The floor shifts and thunders as I stumble on to the second floor. I turn around to only smoke; the stairs are gone. Flames lick at the walls like long fingers. Light bounces through the smoke in the upstairs hall.
With five minutes remaining I scan what’s left of the upstairs hallway, searching for anything that might lead me to a small child. Melted picture frames ooze from the walls, memories lost but in the mind.
“Your old man can’t be here forever,” my father’s voice rattles in his throat. The clock on the wall ticks down to three minutes.
My lungs scream in my chest, my eyes and nose burn, my mouth and throat are dry and charred. I take a second to close my eyes, focus my mind, calm my screaming body.
“Sometimes, amidst all the chaos everything calms, the air stills, the sound dies. It’s only for a moment, and it’s always right before all hell breaks loose.”
The house shudders as the ceiling crashes down around me. I stumble back. Pain screams through my shoulder. I land on the floor, hands covering my head.
The floor sways, or maybe it’s just in my head. I need to get out. Exhausted I pull myself to my feet and move around the pile of rubble.
My headlamp flashes over burnt walls and a closed door. Slowly, I push the door open prepared for flames to backlash into the hall. All clear, I step over debris into a room – a child’s room, even with the charred walls, and blackened floor it’s obvious. What’s left of the bed is empty. I search frantically for any place a small child might hide. My eyes focus on a space in the wall. I rush towards it. With my tank empty, I push what’s left of the closet doors away. I bend down and scoop the small child into my arms and race for the window.

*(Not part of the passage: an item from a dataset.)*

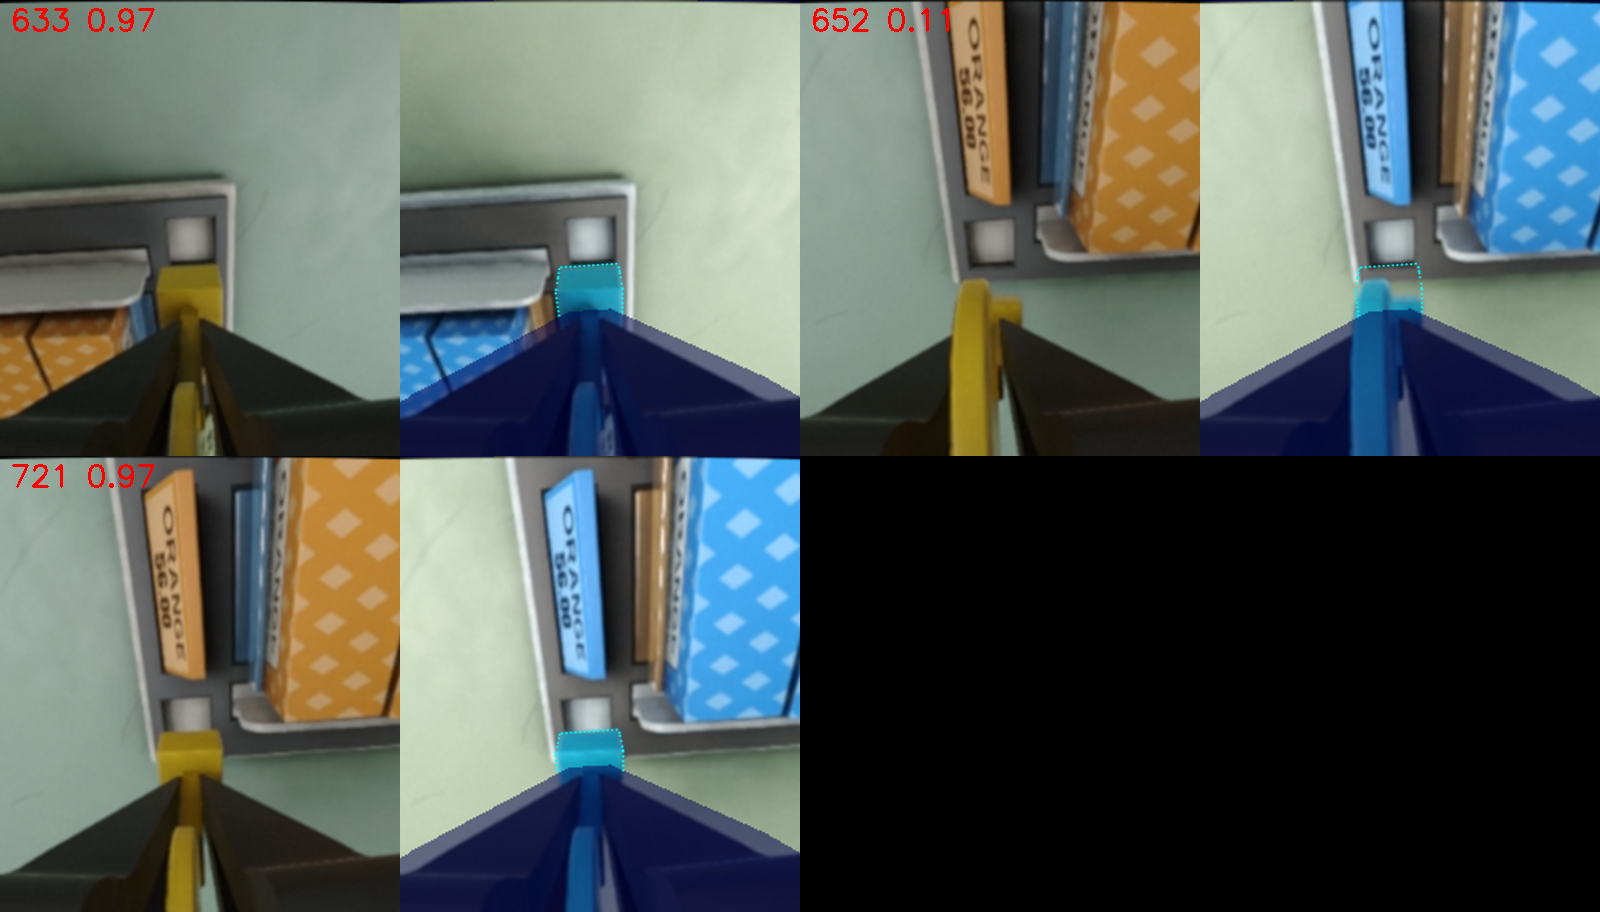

“It’s not getting in that’s the hard part, it’s getting out. Same goes for fatherhood.” My father’s laugh turns into a wheezing cough. “It doesn’t matter how you jump, son, as long as you land on your feet.”
I shelter the limp body with mine and plunge into the air, as shards of glass rain down around us.
*******
I open my eyes and see Danny sitting in a chair beside the bed.
“That was a brave thing you did – stupid but brave.” Danny runs his hands through his hair, messy and still smelling of smoke. “They’re calling you a hero for saving that boy’s life.”
I shake my head.
“Risking your own life to save another, that’s not a hero, that’s a firefighter.” My father’s eyes twinkle with pride. I grip his hand tightly in mine, tears streaming down my face. I was twelve years old when my father was nearly killed in a fire. He kept fighting because that’s what firemen do; what I’ll keep doing until the day I die.
“You’re an idiot, Jack-o.”
My scorched voice barely a whisper, I smile through cracked lips. “Bite me, Dano.”